From the submissions of both Counsel and especially that of Mr. Kiptoo, I note that the only issue to be sorted out is whether the proceeds of all income earning assets in the estate of the deceased, BONIFACE WATURU MWAURA, should be deposited in a joint interest earning account held by the parties’ Advocates or as may be directed by the Court. After considering this point, I note that the Respondents have been collecting and using the money from the estate of the deceased. This cannot continue forever because at some point, sooner than later, this estate will have to be distributed so that each beneficiary can get his/her rightful share. Until that distribution is effected, it would obviously dislocate the Respondents’ lifestyles if an order were to issue redirecting that the funds collected from the estate be deposited in an account held by both Advocates for the Applicant and Respondents.

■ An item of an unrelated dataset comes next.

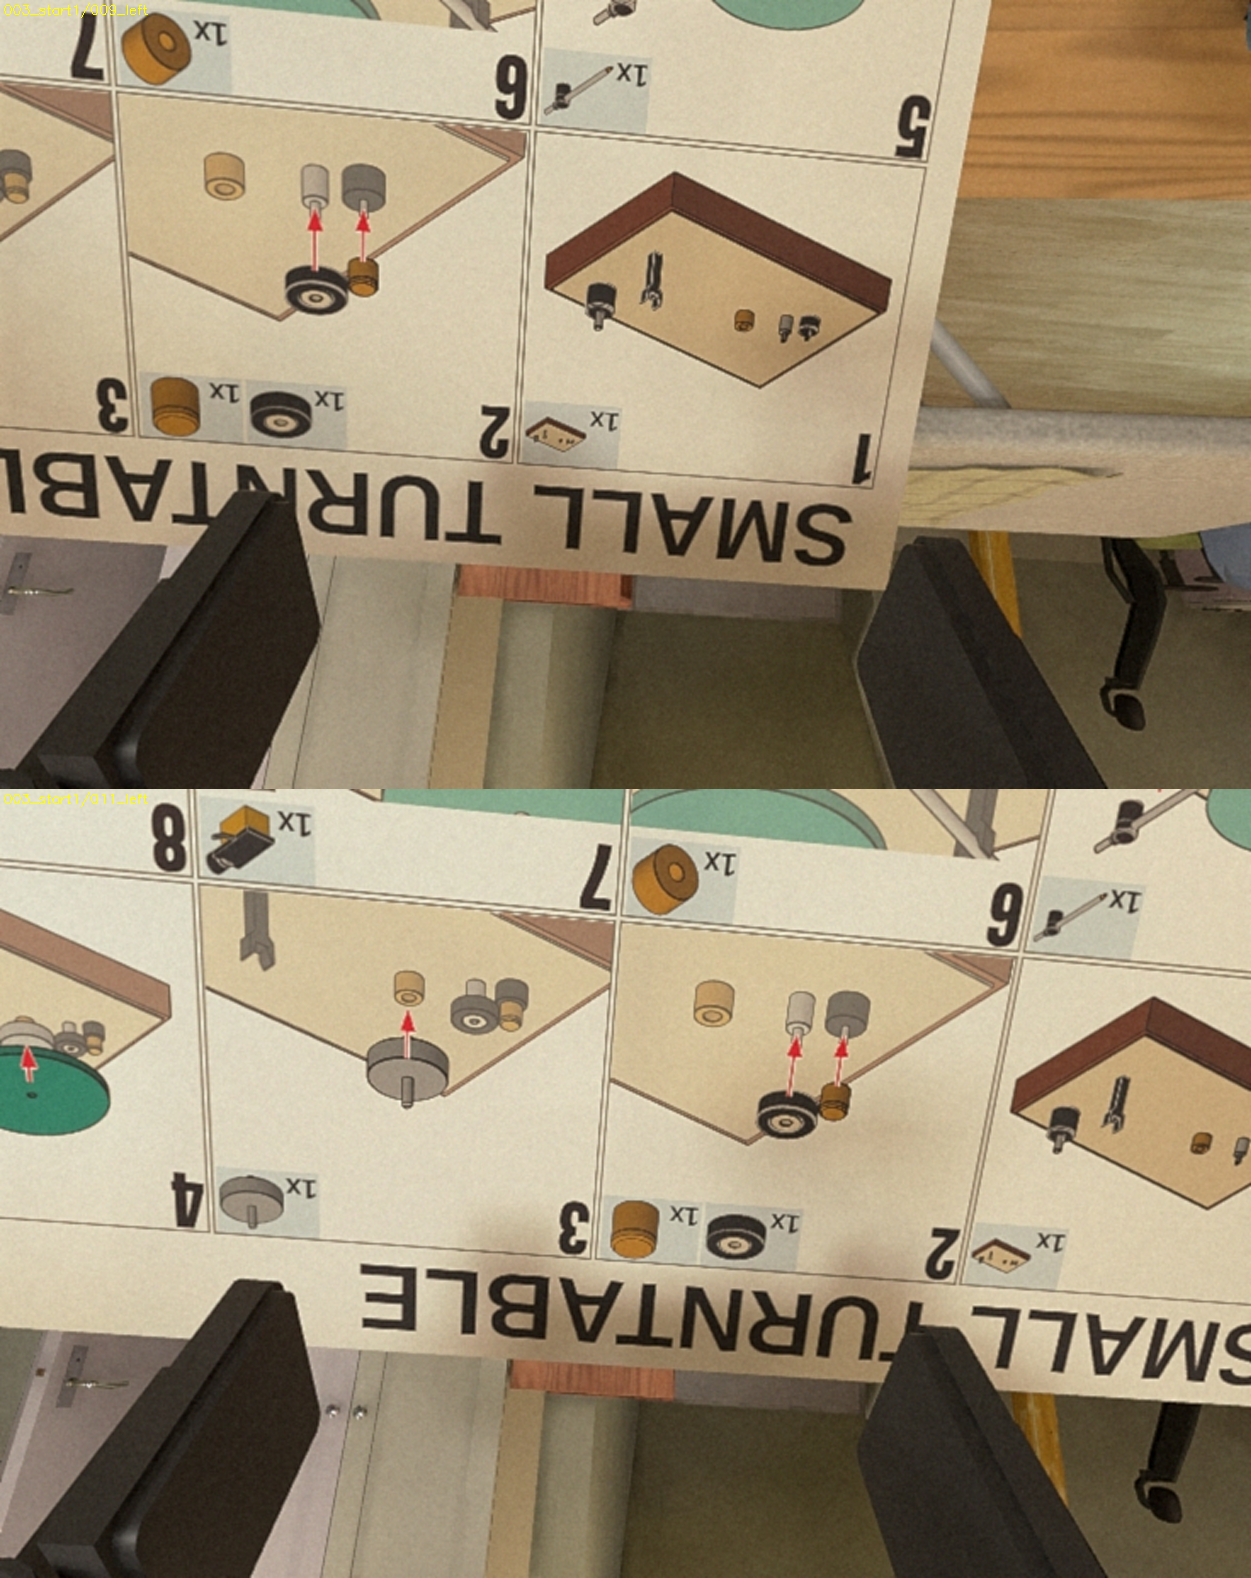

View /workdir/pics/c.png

If there is goodwill among the parties, and since they concede that they are all children of the deceased, they should be able to get together as brothers and sisters and agree on a percentage which they can all share among themselves pending the distribution of the estate. I would encourage action along that line because to deny the Respondents the use of that money suddenly at this stage could do them a lot of harm. Meanwhile, it will also assist matters if the Succession Cause were to be speeded up and finalized soonest.
In sum, I grant order 2 as prayed but decline to grant order 3 at this stage. Parties to bear their respective costs.
Orders accordingly.
DATED and DELIVERED at NAIROBI this 3rd day of May, 2012.